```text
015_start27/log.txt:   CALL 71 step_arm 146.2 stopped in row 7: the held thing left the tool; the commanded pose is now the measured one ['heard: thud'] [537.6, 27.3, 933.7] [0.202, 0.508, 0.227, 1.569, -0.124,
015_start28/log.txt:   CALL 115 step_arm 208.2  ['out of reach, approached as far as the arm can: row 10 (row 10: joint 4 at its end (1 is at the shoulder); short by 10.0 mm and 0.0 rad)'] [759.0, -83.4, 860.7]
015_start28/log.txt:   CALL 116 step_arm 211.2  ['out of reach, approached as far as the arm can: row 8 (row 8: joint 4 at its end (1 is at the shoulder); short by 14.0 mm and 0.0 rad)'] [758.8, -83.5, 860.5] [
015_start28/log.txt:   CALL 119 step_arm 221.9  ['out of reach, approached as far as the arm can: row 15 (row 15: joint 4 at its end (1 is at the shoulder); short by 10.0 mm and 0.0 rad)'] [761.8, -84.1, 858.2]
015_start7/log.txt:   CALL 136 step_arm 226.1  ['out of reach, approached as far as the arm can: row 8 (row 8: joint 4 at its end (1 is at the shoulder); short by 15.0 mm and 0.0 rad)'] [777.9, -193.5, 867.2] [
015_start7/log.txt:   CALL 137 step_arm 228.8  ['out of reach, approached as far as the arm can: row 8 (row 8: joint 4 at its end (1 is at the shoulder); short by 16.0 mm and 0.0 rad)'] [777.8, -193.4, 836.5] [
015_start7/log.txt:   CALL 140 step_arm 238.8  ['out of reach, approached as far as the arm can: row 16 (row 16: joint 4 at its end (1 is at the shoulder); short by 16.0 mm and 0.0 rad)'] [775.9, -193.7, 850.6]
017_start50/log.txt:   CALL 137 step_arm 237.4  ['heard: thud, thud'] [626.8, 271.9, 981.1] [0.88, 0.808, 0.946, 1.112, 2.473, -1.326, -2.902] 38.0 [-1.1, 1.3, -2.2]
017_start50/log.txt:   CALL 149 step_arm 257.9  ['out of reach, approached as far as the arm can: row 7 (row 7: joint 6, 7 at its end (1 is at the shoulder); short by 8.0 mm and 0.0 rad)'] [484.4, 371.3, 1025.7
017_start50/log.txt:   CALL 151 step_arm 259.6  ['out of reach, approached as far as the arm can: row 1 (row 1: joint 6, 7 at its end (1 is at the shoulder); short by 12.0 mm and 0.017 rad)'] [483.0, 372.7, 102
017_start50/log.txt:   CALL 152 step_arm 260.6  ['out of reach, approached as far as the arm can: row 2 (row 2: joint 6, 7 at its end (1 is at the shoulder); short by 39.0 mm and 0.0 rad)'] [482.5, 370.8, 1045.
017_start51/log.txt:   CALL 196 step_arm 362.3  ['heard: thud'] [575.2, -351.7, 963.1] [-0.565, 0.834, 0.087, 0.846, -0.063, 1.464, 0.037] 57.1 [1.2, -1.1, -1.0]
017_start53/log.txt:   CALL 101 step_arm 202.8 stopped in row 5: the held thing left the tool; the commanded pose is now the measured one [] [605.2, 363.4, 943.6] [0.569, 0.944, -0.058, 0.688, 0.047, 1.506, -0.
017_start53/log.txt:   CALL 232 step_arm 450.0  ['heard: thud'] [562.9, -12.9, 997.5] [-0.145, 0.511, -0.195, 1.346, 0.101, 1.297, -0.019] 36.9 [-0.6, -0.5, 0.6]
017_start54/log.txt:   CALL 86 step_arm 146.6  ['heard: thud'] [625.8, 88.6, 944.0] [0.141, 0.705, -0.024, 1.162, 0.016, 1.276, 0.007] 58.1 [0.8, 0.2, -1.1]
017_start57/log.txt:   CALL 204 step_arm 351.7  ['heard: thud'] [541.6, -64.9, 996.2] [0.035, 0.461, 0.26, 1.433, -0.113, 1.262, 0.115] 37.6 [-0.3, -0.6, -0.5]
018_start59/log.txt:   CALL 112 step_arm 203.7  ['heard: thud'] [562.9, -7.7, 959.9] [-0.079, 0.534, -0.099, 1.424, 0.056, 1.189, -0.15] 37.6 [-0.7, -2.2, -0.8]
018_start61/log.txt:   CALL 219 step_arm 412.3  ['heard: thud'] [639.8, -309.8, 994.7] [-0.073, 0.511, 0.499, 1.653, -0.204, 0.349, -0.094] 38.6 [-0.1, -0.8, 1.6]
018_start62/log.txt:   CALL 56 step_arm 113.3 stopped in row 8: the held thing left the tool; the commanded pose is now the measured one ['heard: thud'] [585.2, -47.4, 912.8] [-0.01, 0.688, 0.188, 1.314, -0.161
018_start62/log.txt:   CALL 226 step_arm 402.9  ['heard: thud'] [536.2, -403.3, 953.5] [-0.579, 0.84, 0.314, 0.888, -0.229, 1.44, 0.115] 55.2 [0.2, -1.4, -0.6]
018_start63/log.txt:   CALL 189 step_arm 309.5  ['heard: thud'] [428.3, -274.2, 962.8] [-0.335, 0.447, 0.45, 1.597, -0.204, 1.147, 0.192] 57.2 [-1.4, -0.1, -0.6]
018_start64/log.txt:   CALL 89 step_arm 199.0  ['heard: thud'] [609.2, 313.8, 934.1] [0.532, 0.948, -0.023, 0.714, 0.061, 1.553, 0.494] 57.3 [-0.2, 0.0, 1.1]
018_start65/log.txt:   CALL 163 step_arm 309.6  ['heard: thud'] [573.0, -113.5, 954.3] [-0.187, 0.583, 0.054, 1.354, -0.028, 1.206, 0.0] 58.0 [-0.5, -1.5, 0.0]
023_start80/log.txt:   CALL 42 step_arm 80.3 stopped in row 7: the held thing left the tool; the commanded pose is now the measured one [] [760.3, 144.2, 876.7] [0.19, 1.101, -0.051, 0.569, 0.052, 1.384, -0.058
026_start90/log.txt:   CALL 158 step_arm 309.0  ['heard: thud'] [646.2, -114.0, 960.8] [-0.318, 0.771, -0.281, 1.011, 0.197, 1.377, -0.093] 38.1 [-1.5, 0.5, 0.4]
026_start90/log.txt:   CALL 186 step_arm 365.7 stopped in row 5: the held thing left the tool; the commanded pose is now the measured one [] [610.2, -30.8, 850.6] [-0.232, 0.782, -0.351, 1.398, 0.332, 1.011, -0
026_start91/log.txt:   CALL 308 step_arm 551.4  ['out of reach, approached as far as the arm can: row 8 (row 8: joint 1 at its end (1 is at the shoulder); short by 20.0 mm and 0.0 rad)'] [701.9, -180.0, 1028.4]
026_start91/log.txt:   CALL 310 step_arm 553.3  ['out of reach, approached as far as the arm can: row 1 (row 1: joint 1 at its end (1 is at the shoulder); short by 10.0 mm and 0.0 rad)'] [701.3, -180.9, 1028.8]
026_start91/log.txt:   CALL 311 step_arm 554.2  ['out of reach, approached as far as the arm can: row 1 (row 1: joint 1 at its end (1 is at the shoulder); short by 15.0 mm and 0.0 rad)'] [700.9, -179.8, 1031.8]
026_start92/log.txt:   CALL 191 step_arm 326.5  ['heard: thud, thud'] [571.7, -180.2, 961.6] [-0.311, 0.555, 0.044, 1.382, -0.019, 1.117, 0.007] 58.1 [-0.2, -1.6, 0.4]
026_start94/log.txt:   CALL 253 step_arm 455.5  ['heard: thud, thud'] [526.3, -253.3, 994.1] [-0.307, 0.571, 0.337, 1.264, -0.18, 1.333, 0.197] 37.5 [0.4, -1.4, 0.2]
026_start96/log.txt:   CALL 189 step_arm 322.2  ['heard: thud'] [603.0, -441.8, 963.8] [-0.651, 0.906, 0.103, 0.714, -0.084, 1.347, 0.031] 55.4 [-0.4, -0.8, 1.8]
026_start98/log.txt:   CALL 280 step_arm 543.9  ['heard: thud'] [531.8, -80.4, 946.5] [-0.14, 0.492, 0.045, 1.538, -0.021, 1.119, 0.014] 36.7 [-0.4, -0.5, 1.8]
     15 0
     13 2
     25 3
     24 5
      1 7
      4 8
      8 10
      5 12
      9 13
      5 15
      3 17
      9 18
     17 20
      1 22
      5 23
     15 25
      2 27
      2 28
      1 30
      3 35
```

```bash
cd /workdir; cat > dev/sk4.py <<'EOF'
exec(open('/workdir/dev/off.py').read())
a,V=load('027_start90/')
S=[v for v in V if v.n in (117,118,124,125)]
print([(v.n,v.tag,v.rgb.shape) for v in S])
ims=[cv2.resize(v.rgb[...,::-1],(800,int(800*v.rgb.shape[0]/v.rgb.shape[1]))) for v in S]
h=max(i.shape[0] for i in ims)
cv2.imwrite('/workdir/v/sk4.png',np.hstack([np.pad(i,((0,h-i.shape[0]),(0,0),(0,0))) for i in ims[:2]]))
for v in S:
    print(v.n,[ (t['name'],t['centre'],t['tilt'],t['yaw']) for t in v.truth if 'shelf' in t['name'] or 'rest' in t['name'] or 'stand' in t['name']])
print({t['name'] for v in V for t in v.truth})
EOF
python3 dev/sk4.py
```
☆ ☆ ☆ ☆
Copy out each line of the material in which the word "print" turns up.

print([(v.n,v.tag,v.rgb.shape) for v in S])
    print(v.n,[ (t['name'],t['centre'],t['tilt'],t['yaw']) for t in v.truth if 'shelf' in t['name'] or 'rest' in t['name'] or 'stand' in t['name']])
print({t['name'] for v in V for t in v.truth})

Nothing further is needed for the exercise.